The Medicare program insures >80% of patients with ESRD in the United States. An emphasis on reducing outpatient dialysis costs has motivated consolidation among dialysis providers, with two for-profit corporations now providing dialysis for >70% of patients. It is unknown whether industry consolidation has affected patients’ ability to choose among competing dialysis providers. We identified patients receiving in-center hemodialysis at the start of 2001 and 2011 from the national ESRD registry and ascertained dialysis facility ownership. For each hospital service area, we determined the maximum distance within which 90% of patients traveled to receive dialysis in 2001. We compared the numbers of competing dialysis providers within that same distance between 2001 and 2011. Additionally, we examined the Herfindahl–Hirschman Index, a metric of market concentration ranging from near zero (perfect competition) to one (monopoly) for each hospital service area.
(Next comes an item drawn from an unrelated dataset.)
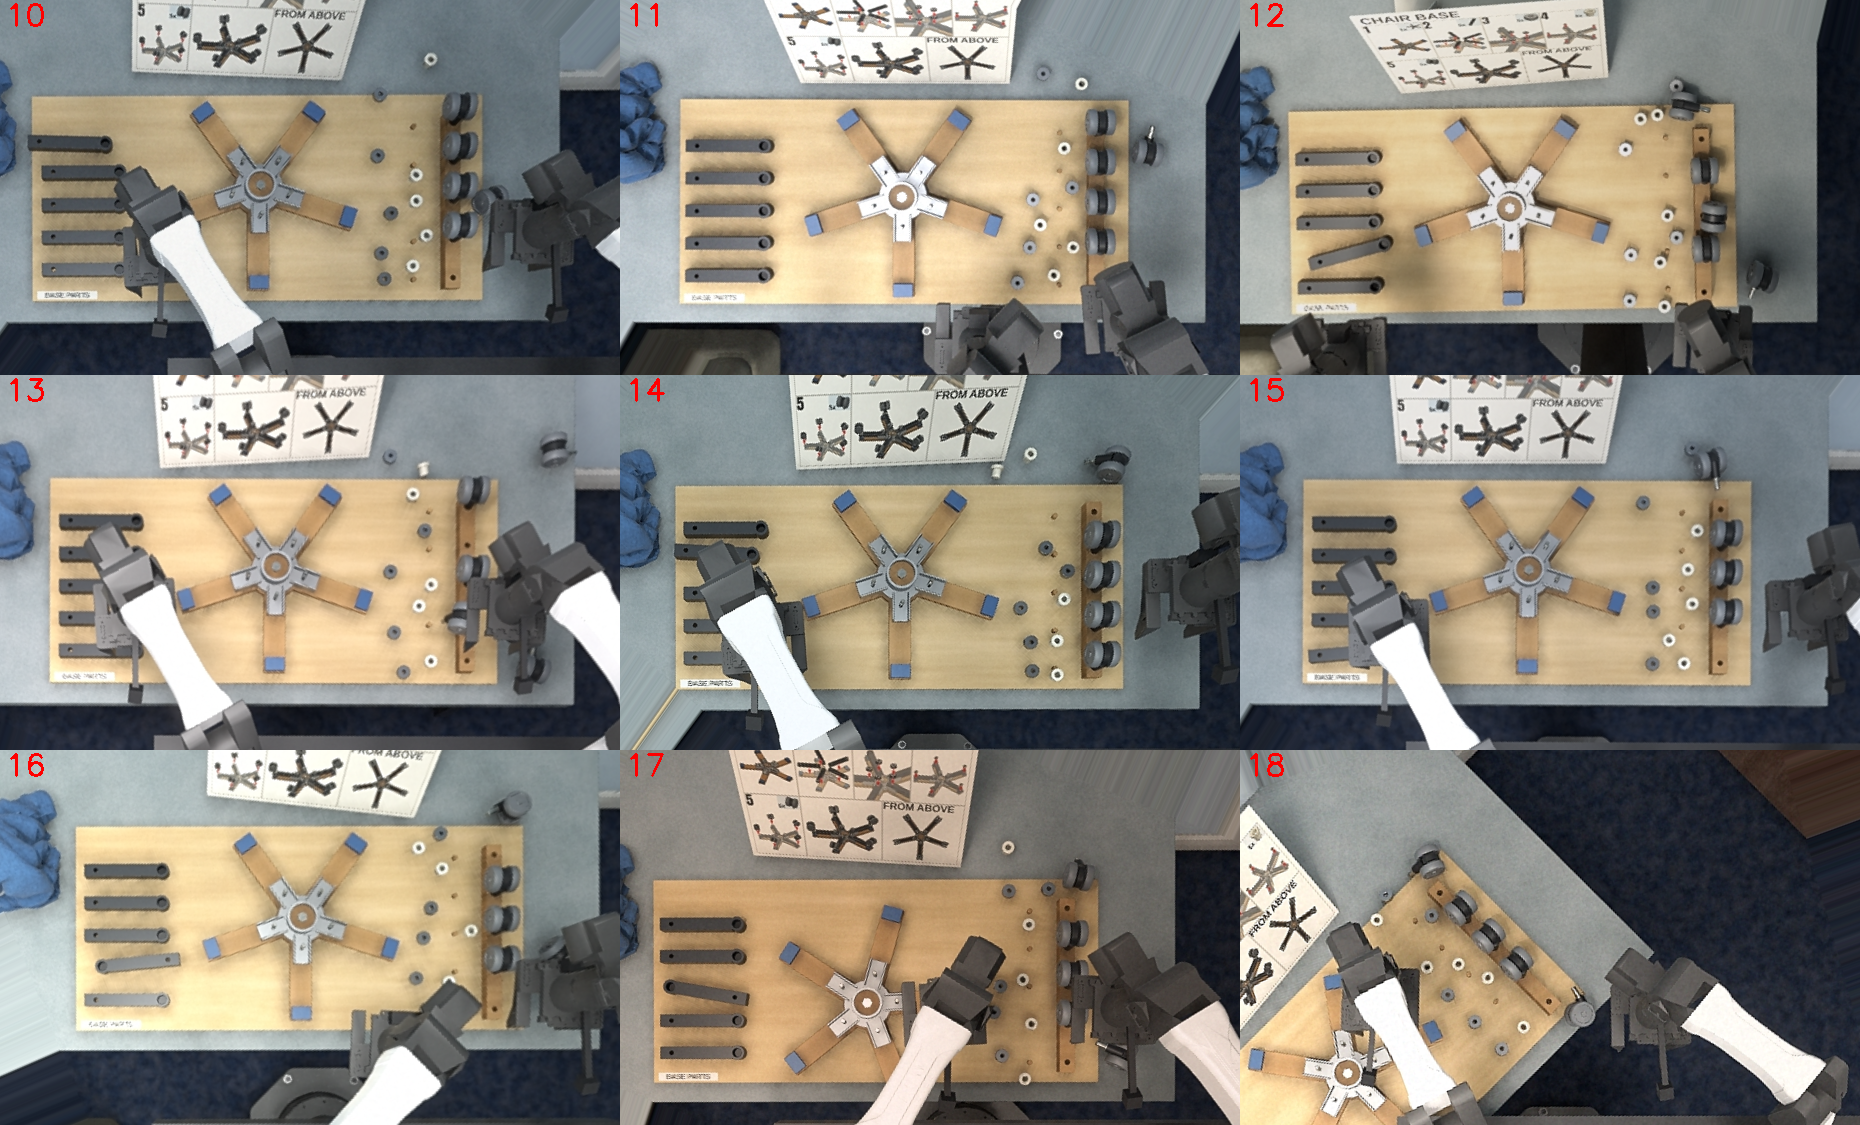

Between 2001 and 2011, the number of different uniquely owned competing providers decreased 8%. However, increased facility entry into markets to meet rising demand for care offset the effect of provider consolidation on the number of choices available to patients. The number of dialysis facilities in the United States increased by 54%, and patients experienced an average 10% increase in the number of competing proximate facilities from which they could choose to receive dialysis (P<0.001). Local markets were highly concentrated in both 2001 and 2011 (mean Herfindahl–Hirschman Index =0.46; SD=0.2 for both years), but overall market concentration did not materially change. In summary, a decade of consolidation in the United States dialysis industry did not (on average) limit patient choice or result in more concentrated local markets. However, because dialysis markets remained highly concentrated, it will be important to understand whether market competition affects prices paid by private insurers, access to dialysis care, quality of care, and associated health outcomes.